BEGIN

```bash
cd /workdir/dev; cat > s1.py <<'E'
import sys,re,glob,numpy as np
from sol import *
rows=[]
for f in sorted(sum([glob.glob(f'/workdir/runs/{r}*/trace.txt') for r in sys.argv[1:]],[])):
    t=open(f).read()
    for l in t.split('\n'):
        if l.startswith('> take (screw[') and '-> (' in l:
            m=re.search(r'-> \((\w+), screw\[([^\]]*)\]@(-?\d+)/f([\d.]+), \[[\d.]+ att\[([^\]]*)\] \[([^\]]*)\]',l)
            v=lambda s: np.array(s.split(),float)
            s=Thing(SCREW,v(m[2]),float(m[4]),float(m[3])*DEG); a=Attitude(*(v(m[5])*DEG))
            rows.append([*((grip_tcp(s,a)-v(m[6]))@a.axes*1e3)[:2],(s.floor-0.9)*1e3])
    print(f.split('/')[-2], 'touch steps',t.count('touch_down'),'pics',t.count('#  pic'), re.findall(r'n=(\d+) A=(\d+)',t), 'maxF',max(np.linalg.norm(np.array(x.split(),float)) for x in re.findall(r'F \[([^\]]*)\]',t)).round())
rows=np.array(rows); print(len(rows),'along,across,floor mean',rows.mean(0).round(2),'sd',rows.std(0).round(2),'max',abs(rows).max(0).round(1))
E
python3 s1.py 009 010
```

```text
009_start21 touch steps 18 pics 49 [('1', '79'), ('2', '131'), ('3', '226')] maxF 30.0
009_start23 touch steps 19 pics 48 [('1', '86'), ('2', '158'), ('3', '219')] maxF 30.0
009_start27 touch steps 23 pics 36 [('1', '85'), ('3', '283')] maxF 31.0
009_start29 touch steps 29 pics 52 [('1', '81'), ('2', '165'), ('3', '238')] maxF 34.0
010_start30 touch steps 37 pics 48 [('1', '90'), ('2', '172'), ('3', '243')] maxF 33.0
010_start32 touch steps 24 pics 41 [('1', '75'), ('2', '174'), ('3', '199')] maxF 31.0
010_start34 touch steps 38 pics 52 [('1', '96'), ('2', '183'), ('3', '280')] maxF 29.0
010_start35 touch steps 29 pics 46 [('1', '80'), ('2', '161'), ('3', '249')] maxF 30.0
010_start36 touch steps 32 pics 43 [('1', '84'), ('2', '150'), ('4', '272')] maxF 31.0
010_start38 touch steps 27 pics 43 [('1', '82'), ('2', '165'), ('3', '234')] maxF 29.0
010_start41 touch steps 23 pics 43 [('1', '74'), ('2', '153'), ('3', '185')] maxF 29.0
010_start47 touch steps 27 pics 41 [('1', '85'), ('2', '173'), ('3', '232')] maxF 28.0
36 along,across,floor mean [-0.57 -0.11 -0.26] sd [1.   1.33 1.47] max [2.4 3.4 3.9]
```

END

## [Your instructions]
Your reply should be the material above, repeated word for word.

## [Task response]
```bash
cd /workdir/dev; cat > s1.py <<'E'
import sys,re,glob,numpy as np
from sol import *
rows=[]
for f in sorted(sum([glob.glob(f'/workdir/runs/{r}*/trace.txt') for r in sys.argv[1:]],[])):
    t=open(f).read()
    for l in t.split('\n'):
        if l.startswith('> take (screw[') and '-> (' in l:
            m=re.search(r'-> \((\w+), screw\[([^\]]*)\]@(-?\d+)/f([\d.]+), \[[\d.]+ att\[([^\]]*)\] \[([^\]]*)\]',l)
            v=lambda s: np.array(s.split(),float)
            s=Thing(SCREW,v(m[2]),float(m[4]),float(m[3])*DEG); a=Attitude(*(v(m[5])*DEG))
            rows.append([*((grip_tcp(s,a)-v(m[6]))@a.axes*1e3)[:2],(s.floor-0.9)*1e3])
    print(f.split('/')[-2], 'touch steps',t.count('touch_down'),'pics',t.count('#  pic'), re.findall(r'n=(\d+) A=(\d+)',t), 'maxF',max(np.linalg.norm(np.array(x.split(),float)) for x in re.findall(r'F \[([^\]]*)\]',t)).round())
rows=np.array(rows); print(len(rows),'along,across,floor mean',rows.mean(0).round(2),'sd',rows.std(0).round(2),'max',abs(rows).max(0).round(1))
E
python3 s1.py 009 010
```

```text
009_start21 touch steps 18 pics 49 [('1', '79'), ('2', '131'), ('3', '226')] maxF 30.0
009_start23 touch steps 19 pics 48 [('1', '86'), ('2', '158'), ('3', '219')] maxF 30.0
009_start27 touch steps 23 pics 36 [('1', '85'), ('3', '283')] maxF 31.0
009_start29 touch steps 29 pics 52 [('1', '81'), ('2', '165'), ('3', '238')] maxF 34.0
010_start30 touch steps 37 pics 48 [('1', '90'), ('2', '172'), ('3', '243')] maxF 33.0
010_start32 touch steps 24 pics 41 [('1', '75'), ('2', '174'), ('3', '199')] maxF 31.0
010_start34 touch steps 38 pics 52 [('1', '96'), ('2', '183'), ('3', '280')] maxF 29.0
010_start35 touch steps 29 pics 46 [('1', '80'), ('2', '161'), ('3', '249')] maxF 30.0
010_start36 touch steps 32 pics 43 [('1', '84'), ('2', '150'), ('4', '272')] maxF 31.0
010_start38 touch steps 27 pics 43 [('1', '82'), ('2', '165'), ('3', '234')] maxF 29.0
010_start41 touch steps 23 pics 43 [('1', '74'), ('2', '153'), ('3', '185')] maxF 29.0
010_start47 touch steps 27 pics 41 [('1', '85'), ('2', '173'), ('3', '232')] maxF 28.0
36 along,across,floor mean [-0.57 -0.11 -0.26] sd [1.   1.33 1.47] max [2.4 3.4 3.9]
```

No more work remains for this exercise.